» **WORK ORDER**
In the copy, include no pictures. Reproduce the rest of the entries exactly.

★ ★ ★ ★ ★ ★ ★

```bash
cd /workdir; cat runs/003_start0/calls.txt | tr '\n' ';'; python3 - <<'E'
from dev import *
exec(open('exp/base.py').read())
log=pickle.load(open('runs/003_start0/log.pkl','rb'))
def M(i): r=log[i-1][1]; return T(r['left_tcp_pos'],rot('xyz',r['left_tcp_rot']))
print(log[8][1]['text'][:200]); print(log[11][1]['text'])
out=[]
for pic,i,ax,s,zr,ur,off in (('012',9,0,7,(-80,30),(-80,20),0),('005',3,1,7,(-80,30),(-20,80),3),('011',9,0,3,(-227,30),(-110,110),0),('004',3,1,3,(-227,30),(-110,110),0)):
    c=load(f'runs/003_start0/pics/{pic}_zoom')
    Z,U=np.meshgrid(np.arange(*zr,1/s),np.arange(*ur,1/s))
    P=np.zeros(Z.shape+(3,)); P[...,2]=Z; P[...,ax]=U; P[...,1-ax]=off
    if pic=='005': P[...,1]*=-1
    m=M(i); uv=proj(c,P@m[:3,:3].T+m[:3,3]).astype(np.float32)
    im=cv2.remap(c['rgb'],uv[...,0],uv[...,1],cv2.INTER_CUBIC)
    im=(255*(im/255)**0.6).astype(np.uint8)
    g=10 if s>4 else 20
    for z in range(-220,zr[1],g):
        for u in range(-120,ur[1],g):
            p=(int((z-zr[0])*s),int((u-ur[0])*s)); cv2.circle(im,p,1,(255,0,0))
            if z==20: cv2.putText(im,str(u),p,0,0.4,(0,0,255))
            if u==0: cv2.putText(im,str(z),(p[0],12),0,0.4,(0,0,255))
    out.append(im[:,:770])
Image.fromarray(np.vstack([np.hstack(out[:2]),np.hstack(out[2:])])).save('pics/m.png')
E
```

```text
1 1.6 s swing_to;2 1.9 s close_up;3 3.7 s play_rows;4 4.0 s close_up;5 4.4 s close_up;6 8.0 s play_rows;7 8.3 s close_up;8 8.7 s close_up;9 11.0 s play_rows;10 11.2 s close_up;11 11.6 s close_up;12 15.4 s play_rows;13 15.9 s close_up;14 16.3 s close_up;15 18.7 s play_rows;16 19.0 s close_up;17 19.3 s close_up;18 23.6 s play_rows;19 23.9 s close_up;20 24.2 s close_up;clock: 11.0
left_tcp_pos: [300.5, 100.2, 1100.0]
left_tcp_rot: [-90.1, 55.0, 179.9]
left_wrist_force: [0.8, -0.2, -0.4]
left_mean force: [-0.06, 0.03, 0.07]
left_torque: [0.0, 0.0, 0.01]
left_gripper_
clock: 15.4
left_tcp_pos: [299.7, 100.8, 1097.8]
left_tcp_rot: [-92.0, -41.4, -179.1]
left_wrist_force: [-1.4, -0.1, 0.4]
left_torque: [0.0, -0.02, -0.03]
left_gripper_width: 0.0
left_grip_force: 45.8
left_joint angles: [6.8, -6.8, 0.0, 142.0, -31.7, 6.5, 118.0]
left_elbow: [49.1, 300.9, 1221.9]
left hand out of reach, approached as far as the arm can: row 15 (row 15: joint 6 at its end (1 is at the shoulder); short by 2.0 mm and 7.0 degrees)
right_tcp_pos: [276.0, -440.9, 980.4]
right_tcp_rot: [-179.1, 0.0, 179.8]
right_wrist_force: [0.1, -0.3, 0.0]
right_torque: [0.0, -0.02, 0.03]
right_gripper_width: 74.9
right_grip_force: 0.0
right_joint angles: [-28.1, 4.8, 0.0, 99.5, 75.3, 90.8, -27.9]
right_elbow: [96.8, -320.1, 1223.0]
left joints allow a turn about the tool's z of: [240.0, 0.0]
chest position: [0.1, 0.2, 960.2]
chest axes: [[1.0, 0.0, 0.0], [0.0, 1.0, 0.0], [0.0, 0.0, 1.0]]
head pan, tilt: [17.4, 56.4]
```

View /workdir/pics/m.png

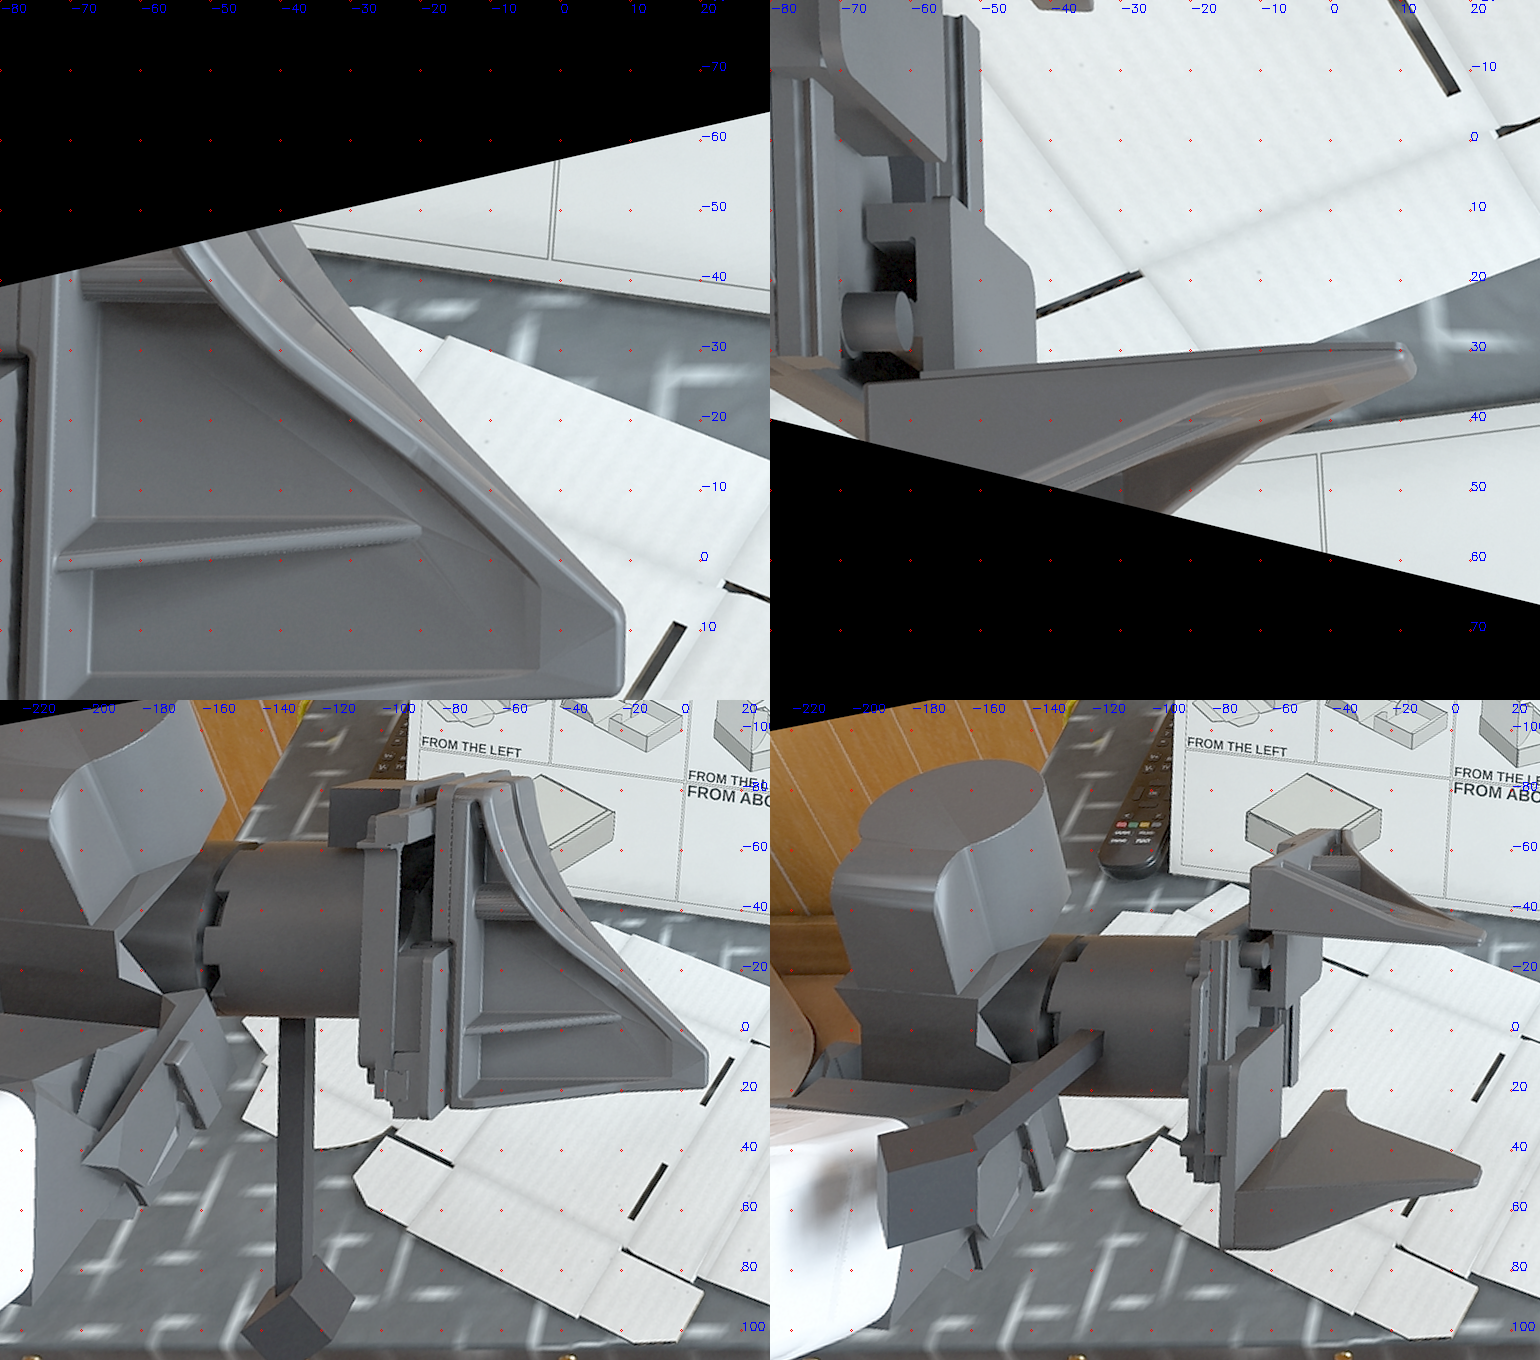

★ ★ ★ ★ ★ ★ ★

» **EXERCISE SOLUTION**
```bash
cd /workdir; cat runs/003_start0/calls.txt | tr '\n' ';'; python3 - <<'E'
from dev import *
exec(open('exp/base.py').read())
log=pickle.load(open('runs/003_start0/log.pkl','rb'))
def M(i): r=log[i-1][1]; return T(r['left_tcp_pos'],rot('xyz',r['left_tcp_rot']))
print(log[8][1]['text'][:200]); print(log[11][1]['text'])
out=[]
for pic,i,ax,s,zr,ur,off in (('012',9,0,7,(-80,30),(-80,20),0),('005',3,1,7,(-80,30),(-20,80),3),('011',9,0,3,(-227,30),(-110,110),0),('004',3,1,3,(-227,30),(-110,110),0)):
    c=load(f'runs/003_start0/pics/{pic}_zoom')
    Z,U=np.meshgrid(np.arange(*zr,1/s),np.arange(*ur,1/s))
    P=np.zeros(Z.shape+(3,)); P[...,2]=Z; P[...,ax]=U; P[...,1-ax]=off
    if pic=='005': P[...,1]*=-1
    m=M(i); uv=proj(c,P@m[:3,:3].T+m[:3,3]).astype(np.float32)
    im=cv2.remap(c['rgb'],uv[...,0],uv[...,1],cv2.INTER_CUBIC)
    im=(255*(im/255)**0.6).astype(np.uint8)
    g=10 if s>4 else 20
    for z in range(-220,zr[1],g):
        for u in range(-120,ur[1],g):
            p=(int((z-zr[0])*s),int((u-ur[0])*s)); cv2.circle(im,p,1,(255,0,0))
            if z==20: cv2.putText(im,str(u),p,0,0.4,(0,0,255))
            if u==0: cv2.putText(im,str(z),(p[0],12),0,0.4,(0,0,255))
    out.append(im[:,:770])
Image.fromarray(np.vstack([np.hstack(out[:2]),np.hstack(out[2:])])).save('pics/m.png')
E
```

```text
1 1.6 s swing_to;2 1.9 s close_up;3 3.7 s play_rows;4 4.0 s close_up;5 4.4 s close_up;6 8.0 s play_rows;7 8.3 s close_up;8 8.7 s close_up;9 11.0 s play_rows;10 11.2 s close_up;11 11.6 s close_up;12 15.4 s play_rows;13 15.9 s close_up;14 16.3 s close_up;15 18.7 s play_rows;16 19.0 s close_up;17 19.3 s close_up;18 23.6 s play_rows;19 23.9 s close_up;20 24.2 s close_up;clock: 11.0
left_tcp_pos: [300.5, 100.2, 1100.0]
left_tcp_rot: [-90.1, 55.0, 179.9]
left_wrist_force: [0.8, -0.2, -0.4]
left_mean force: [-0.06, 0.03, 0.07]
left_torque: [0.0, 0.0, 0.01]
left_gripper_
clock: 15.4
left_tcp_pos: [299.7, 100.8, 1097.8]
left_tcp_rot: [-92.0, -41.4, -179.1]
left_wrist_force: [-1.4, -0.1, 0.4]
left_torque: [0.0, -0.02, -0.03]
left_gripper_width: 0.0
left_grip_force: 45.8
left_joint angles: [6.8, -6.8, 0.0, 142.0, -31.7, 6.5, 118.0]
left_elbow: [49.1, 300.9, 1221.9]
left hand out of reach, approached as far as the arm can: row 15 (row 15: joint 6 at its end (1 is at the shoulder); short by 2.0 mm and 7.0 degrees)
right_tcp_pos: [276.0, -440.9, 980.4]
right_tcp_rot: [-179.1, 0.0, 179.8]
right_wrist_force: [0.1, -0.3, 0.0]
right_torque: [0.0, -0.02, 0.03]
right_gripper_width: 74.9
right_grip_force: 0.0
right_joint angles: [-28.1, 4.8, 0.0, 99.5, 75.3, 90.8, -27.9]
right_elbow: [96.8, -320.1, 1223.0]
left joints allow a turn about the tool's z of: [240.0, 0.0]
chest position: [0.1, 0.2, 960.2]
chest axes: [[1.0, 0.0, 0.0], [0.0, 1.0, 0.0], [0.0, 0.0, 1.0]]
head pan, tilt: [17.4, 56.4]
```

View /workdir/pics/m.png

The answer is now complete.